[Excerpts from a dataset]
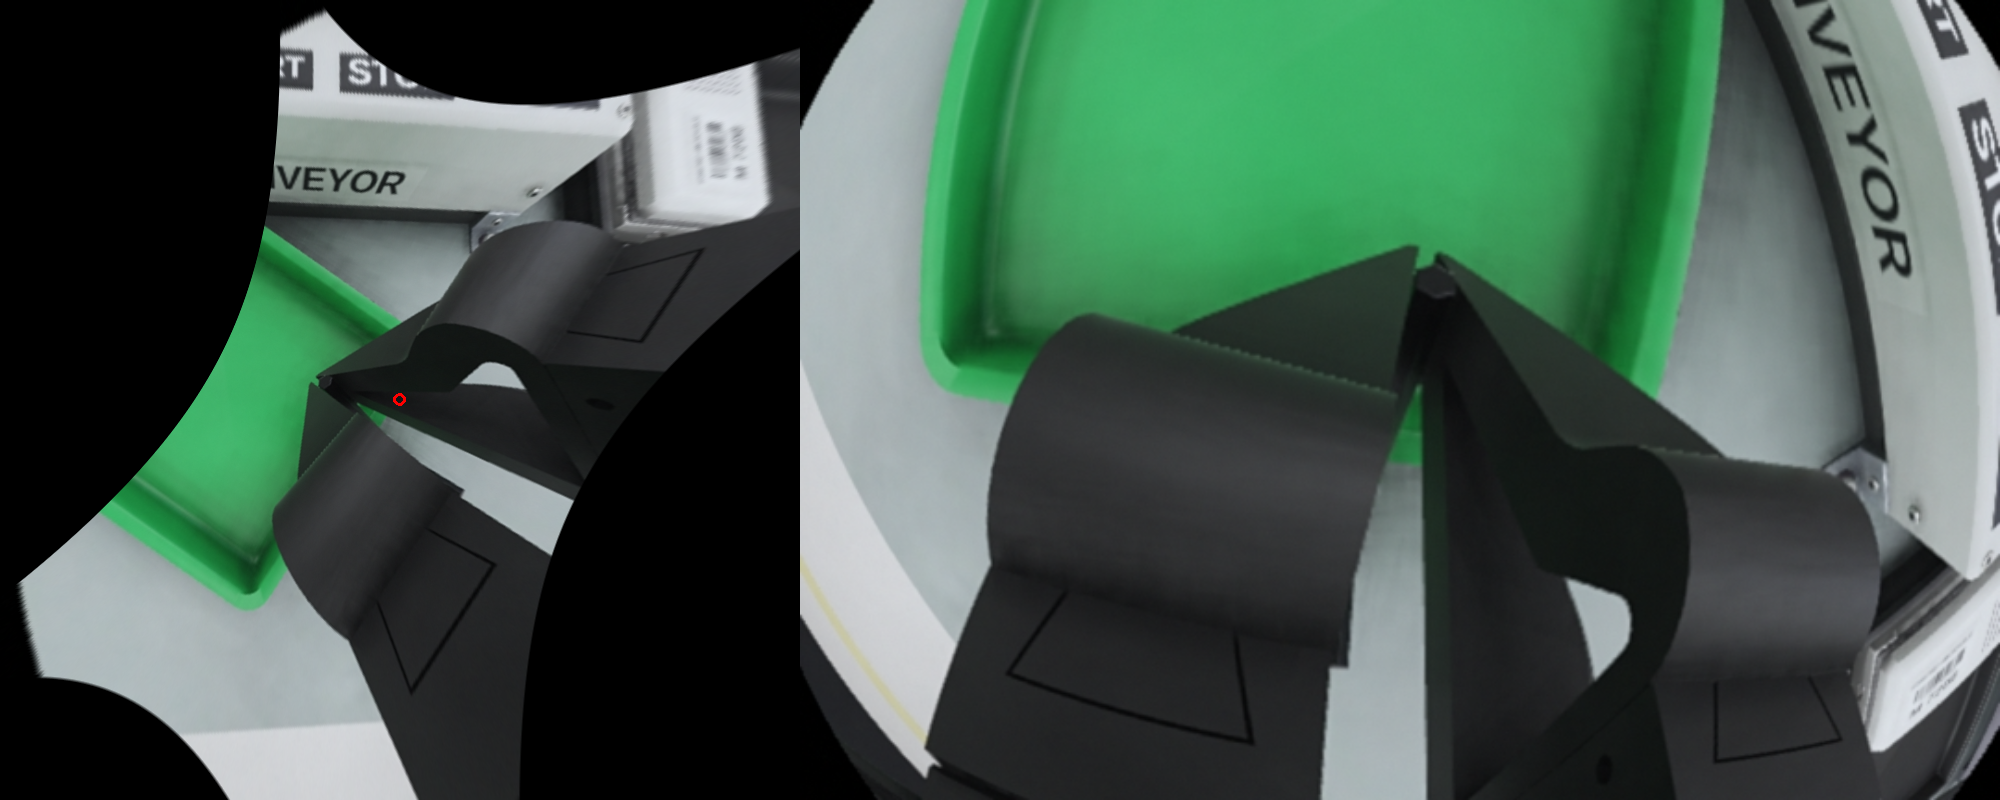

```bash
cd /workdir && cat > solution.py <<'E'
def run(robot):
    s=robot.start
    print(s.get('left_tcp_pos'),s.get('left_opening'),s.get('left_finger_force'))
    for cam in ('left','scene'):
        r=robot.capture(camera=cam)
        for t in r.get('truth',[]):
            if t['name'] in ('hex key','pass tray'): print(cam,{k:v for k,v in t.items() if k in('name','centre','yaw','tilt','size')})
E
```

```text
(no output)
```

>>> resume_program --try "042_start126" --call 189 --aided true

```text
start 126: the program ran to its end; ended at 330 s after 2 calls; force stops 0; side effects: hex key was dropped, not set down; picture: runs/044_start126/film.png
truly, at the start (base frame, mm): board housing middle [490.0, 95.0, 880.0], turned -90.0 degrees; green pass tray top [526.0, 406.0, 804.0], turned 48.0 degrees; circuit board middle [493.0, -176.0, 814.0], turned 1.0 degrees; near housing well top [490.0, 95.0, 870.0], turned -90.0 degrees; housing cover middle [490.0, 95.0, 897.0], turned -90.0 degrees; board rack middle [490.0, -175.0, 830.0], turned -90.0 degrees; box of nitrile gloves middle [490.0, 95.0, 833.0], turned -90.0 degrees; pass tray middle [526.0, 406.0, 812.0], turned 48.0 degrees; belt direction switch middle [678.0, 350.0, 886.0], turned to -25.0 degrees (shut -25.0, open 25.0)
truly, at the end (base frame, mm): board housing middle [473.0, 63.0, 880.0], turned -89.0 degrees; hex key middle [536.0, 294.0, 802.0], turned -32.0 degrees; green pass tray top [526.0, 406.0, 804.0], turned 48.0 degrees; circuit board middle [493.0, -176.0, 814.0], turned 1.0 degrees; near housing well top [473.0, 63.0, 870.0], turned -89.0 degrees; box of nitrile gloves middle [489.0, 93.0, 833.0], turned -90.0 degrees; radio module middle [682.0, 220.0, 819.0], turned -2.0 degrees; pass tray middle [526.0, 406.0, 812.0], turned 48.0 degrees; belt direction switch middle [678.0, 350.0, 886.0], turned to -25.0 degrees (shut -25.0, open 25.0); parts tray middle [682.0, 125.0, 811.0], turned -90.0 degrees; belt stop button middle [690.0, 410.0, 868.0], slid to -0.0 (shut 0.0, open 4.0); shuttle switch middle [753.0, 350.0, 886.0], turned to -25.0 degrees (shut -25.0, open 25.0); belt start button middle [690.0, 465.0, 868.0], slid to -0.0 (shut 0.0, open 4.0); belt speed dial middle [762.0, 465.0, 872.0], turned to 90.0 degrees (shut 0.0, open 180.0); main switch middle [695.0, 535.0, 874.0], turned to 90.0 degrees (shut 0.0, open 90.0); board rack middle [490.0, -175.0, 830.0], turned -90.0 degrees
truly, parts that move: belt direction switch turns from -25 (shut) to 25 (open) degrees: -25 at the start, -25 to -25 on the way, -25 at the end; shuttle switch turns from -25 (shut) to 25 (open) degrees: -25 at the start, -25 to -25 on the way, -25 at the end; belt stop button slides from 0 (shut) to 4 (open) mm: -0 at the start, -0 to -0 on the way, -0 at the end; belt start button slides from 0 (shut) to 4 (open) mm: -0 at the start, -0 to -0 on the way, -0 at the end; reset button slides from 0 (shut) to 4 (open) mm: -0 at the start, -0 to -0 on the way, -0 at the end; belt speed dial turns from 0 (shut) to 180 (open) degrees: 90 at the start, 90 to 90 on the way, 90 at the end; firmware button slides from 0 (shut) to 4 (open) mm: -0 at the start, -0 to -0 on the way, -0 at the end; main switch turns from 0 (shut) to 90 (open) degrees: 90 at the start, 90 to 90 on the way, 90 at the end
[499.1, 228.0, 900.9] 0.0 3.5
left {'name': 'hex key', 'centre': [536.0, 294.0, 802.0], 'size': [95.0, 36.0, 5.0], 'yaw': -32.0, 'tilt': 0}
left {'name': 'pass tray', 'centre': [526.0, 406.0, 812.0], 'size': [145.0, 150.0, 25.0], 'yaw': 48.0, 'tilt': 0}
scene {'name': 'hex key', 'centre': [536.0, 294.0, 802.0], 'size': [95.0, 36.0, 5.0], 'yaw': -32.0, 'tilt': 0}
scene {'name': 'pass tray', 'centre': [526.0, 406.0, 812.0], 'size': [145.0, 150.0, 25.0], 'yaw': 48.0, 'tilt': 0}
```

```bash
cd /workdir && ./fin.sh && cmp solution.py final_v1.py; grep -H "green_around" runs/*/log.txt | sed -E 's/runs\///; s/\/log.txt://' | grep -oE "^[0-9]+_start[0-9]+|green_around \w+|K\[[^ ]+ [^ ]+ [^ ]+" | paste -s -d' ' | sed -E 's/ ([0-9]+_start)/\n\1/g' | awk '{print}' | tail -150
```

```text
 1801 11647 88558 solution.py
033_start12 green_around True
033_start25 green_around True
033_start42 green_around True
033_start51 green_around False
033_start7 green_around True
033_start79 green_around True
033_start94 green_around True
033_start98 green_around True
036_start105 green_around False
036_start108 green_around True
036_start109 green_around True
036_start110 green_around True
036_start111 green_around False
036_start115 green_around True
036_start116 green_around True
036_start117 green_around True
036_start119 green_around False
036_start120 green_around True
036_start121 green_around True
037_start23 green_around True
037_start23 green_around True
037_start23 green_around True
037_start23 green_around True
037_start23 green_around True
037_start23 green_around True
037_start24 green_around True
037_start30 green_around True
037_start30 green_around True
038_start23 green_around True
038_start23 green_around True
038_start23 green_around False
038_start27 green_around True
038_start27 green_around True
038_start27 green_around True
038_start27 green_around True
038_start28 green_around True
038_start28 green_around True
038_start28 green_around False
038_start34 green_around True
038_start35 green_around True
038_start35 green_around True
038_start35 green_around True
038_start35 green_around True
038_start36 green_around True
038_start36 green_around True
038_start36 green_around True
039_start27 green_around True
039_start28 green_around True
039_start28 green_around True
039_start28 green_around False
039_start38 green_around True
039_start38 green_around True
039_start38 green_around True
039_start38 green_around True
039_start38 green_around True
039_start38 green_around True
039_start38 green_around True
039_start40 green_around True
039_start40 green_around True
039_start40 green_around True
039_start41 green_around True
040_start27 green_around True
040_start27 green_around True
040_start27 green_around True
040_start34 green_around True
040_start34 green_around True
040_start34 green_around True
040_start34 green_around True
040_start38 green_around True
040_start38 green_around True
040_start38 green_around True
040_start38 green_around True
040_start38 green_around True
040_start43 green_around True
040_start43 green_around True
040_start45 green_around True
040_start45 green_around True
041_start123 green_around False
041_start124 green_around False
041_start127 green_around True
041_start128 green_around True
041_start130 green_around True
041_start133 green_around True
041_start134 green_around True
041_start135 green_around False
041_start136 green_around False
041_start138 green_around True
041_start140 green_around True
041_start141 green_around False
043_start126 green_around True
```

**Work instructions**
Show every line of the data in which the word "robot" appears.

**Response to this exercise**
def run(robot):
    s=robot.start
        r=robot.capture(camera=cam)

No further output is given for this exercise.